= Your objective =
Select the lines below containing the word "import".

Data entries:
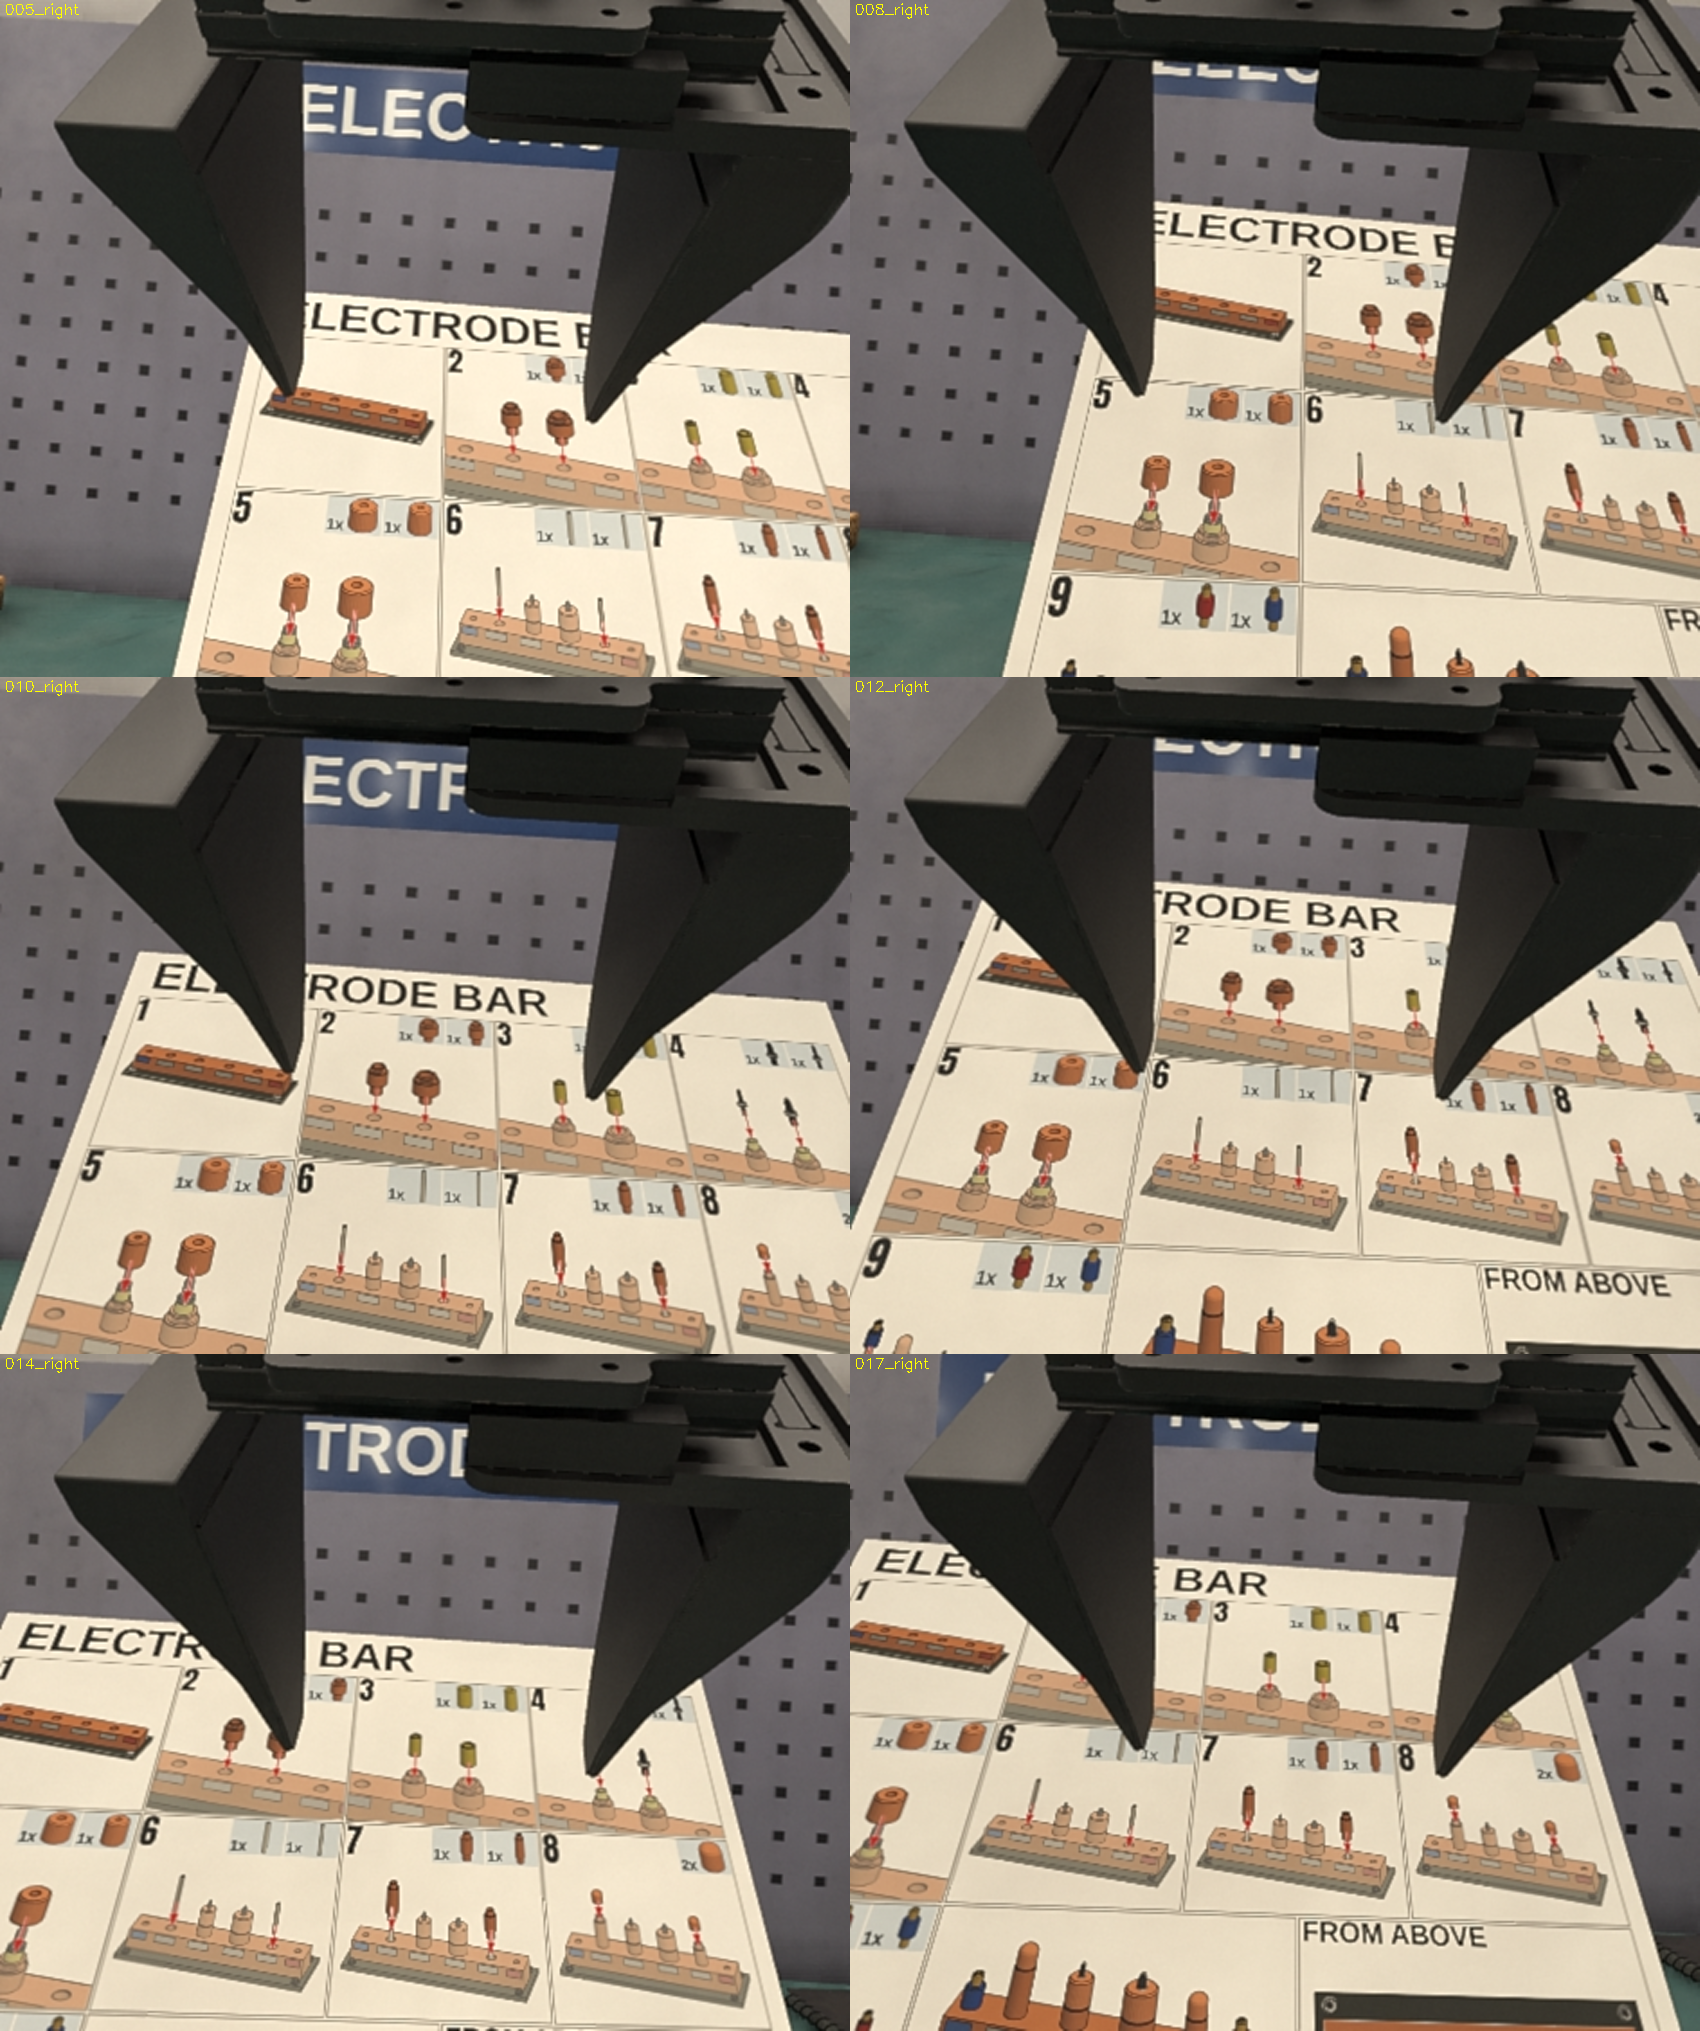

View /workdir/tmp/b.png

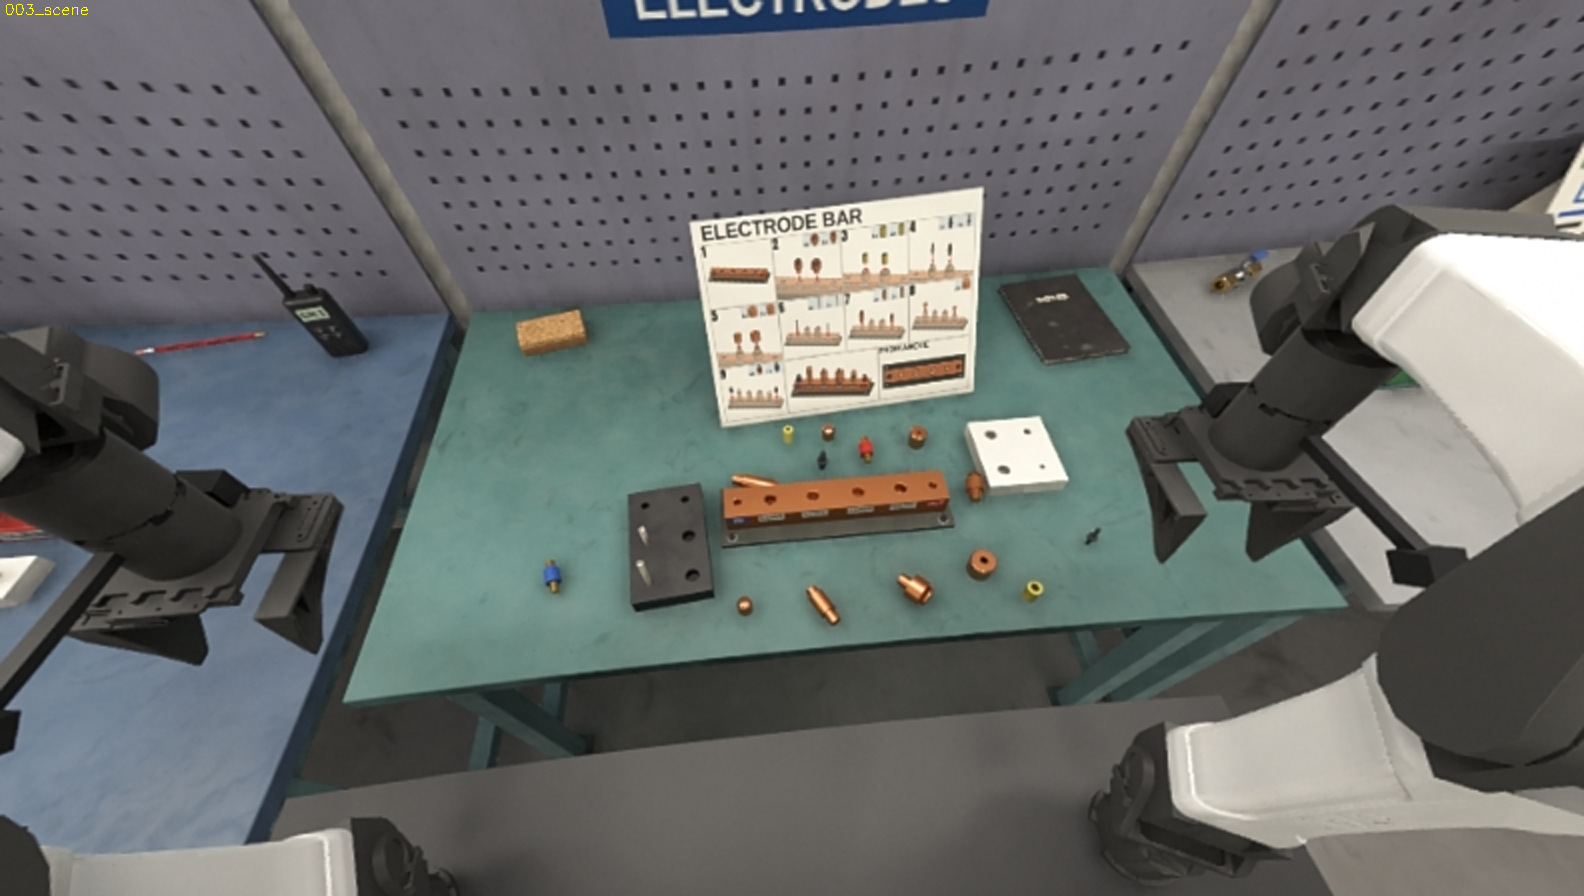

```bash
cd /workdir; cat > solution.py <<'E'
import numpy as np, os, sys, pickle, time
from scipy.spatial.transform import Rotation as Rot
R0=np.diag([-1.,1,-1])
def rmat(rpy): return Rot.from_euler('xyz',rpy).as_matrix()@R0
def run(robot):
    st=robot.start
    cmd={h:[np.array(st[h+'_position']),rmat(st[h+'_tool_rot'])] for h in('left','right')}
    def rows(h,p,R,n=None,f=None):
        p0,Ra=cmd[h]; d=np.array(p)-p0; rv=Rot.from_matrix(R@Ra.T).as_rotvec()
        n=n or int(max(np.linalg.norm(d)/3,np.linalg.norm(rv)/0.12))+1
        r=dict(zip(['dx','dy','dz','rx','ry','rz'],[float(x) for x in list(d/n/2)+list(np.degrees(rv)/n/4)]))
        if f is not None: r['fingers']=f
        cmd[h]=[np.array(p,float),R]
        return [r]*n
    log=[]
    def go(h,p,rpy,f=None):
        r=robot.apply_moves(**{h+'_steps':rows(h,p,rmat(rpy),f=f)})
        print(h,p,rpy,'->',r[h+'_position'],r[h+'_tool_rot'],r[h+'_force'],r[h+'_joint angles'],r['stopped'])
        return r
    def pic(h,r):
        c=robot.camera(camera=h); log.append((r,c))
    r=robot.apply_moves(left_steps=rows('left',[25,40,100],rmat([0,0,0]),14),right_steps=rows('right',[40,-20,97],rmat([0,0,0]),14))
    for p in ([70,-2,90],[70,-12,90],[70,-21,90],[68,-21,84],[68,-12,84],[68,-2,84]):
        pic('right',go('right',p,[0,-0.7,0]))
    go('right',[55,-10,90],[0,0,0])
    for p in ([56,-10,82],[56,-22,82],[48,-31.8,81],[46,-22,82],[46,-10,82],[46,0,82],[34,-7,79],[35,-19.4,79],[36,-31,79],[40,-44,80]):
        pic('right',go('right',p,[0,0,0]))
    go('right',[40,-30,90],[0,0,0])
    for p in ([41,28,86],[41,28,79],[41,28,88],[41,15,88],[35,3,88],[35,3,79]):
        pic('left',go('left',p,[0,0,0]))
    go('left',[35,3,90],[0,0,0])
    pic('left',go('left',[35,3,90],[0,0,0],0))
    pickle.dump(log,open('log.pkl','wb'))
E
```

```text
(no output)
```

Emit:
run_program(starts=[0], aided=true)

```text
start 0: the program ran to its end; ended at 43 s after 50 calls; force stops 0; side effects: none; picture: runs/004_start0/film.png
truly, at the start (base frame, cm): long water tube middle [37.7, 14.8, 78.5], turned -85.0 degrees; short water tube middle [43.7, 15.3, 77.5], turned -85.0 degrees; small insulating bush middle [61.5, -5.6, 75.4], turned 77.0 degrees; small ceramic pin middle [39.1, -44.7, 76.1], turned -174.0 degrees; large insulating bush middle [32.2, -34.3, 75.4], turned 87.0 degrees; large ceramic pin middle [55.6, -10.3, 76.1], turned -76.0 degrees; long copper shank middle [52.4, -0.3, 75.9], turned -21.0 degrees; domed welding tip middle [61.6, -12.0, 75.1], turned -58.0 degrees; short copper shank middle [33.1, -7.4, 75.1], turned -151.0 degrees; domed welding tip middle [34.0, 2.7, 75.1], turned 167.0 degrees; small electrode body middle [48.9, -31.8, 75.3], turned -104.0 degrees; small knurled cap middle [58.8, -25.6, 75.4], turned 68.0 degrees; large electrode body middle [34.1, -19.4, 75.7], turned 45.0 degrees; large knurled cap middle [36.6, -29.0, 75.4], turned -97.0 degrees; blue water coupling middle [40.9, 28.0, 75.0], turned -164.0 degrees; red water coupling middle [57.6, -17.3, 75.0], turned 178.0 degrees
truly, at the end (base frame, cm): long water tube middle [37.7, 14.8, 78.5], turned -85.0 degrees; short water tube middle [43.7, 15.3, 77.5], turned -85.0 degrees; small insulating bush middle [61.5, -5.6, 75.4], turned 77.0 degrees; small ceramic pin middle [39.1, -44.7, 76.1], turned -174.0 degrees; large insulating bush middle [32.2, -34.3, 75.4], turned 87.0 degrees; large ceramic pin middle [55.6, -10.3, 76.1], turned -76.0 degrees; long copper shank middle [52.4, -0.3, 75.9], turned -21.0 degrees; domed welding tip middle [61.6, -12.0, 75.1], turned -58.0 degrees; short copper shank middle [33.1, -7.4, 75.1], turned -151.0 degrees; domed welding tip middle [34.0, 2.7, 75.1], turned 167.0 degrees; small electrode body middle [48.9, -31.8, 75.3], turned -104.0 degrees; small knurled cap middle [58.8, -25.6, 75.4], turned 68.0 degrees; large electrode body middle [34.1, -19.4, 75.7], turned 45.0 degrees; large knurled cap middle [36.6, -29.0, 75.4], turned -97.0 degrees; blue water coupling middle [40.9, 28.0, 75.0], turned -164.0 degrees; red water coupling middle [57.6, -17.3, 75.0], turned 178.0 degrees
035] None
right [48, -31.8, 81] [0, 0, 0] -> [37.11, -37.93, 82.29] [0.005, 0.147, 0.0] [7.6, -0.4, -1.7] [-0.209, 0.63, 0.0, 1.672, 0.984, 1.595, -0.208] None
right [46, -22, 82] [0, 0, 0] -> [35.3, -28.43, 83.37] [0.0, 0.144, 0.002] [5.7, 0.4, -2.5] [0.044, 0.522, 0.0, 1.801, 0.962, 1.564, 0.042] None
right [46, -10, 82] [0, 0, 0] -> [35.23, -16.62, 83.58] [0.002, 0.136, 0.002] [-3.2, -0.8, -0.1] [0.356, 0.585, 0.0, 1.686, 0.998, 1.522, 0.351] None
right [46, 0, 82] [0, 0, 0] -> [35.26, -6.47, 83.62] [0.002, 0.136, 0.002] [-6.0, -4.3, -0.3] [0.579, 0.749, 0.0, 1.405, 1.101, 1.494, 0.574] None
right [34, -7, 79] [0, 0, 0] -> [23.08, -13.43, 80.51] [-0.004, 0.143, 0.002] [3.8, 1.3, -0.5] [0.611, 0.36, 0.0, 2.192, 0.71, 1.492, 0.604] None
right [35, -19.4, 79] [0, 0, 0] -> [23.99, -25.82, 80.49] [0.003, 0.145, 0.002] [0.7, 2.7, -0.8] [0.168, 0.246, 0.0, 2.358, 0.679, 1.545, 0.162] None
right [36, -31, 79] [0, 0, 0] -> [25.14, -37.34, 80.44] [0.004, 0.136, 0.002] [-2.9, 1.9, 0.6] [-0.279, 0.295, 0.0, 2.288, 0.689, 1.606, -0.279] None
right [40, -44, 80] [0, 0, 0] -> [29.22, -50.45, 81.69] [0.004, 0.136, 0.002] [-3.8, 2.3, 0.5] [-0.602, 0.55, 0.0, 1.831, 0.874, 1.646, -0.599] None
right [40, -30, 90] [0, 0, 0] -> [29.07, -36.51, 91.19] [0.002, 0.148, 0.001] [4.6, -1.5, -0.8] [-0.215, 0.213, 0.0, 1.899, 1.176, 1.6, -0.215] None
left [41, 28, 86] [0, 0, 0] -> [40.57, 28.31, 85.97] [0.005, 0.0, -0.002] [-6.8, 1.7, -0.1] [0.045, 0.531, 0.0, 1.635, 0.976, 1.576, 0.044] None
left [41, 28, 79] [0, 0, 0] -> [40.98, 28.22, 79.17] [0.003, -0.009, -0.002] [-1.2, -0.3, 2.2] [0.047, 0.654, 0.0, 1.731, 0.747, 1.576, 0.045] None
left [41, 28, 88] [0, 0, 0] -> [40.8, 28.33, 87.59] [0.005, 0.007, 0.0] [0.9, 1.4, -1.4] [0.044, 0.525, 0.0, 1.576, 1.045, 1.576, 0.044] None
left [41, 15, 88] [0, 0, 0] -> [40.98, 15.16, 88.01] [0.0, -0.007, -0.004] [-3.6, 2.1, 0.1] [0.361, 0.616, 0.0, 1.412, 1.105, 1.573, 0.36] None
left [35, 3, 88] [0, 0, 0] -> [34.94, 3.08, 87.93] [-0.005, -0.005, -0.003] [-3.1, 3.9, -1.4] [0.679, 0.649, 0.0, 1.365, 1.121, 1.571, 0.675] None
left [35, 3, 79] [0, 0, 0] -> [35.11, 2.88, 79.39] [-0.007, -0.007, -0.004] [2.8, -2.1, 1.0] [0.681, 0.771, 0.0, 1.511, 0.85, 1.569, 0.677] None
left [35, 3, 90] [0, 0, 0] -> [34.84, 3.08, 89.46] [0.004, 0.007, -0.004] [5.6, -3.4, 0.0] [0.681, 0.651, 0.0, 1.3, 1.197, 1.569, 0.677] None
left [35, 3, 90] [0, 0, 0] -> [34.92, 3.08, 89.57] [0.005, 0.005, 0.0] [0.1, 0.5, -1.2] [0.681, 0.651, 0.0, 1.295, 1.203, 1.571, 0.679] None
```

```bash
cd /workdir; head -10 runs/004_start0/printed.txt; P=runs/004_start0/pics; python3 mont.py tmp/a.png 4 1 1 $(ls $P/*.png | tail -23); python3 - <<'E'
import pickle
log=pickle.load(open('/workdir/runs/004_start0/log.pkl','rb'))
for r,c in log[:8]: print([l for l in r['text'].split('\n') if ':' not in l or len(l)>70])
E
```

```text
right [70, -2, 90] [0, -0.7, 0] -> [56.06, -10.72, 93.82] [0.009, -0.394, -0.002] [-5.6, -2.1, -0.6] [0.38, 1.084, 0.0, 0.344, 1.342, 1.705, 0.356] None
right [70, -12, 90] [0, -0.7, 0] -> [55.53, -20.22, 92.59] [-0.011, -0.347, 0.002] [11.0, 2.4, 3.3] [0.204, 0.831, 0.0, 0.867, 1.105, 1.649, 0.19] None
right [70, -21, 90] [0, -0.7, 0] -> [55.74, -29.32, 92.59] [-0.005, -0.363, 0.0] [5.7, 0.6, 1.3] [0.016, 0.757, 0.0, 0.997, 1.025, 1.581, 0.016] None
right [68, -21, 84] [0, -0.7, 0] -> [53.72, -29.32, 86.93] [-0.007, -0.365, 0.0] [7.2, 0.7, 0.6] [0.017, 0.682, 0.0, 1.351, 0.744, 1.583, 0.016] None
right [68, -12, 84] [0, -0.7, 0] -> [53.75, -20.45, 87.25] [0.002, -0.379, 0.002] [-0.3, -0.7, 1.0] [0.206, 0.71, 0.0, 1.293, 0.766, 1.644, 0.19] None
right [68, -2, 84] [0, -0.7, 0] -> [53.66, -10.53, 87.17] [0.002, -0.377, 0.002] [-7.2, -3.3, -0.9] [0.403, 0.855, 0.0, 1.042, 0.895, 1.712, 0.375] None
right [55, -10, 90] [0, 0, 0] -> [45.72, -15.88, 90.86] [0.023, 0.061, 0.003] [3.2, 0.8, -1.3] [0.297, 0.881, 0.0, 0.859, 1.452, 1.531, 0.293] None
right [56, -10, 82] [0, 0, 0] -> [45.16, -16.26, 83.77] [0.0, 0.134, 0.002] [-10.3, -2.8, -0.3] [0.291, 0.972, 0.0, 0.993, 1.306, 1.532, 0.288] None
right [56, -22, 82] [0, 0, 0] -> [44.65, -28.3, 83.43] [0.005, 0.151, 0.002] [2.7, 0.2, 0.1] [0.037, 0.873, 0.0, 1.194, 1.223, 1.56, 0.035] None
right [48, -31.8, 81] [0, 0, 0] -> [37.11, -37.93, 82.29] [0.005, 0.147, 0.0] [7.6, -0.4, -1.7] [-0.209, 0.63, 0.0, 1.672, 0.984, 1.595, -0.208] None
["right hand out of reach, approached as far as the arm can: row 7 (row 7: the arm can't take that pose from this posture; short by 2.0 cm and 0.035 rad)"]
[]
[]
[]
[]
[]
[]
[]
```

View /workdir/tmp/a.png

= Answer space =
import numpy as np, os, sys, pickle, time
from scipy.spatial.transform import Rotation as Rot
import pickle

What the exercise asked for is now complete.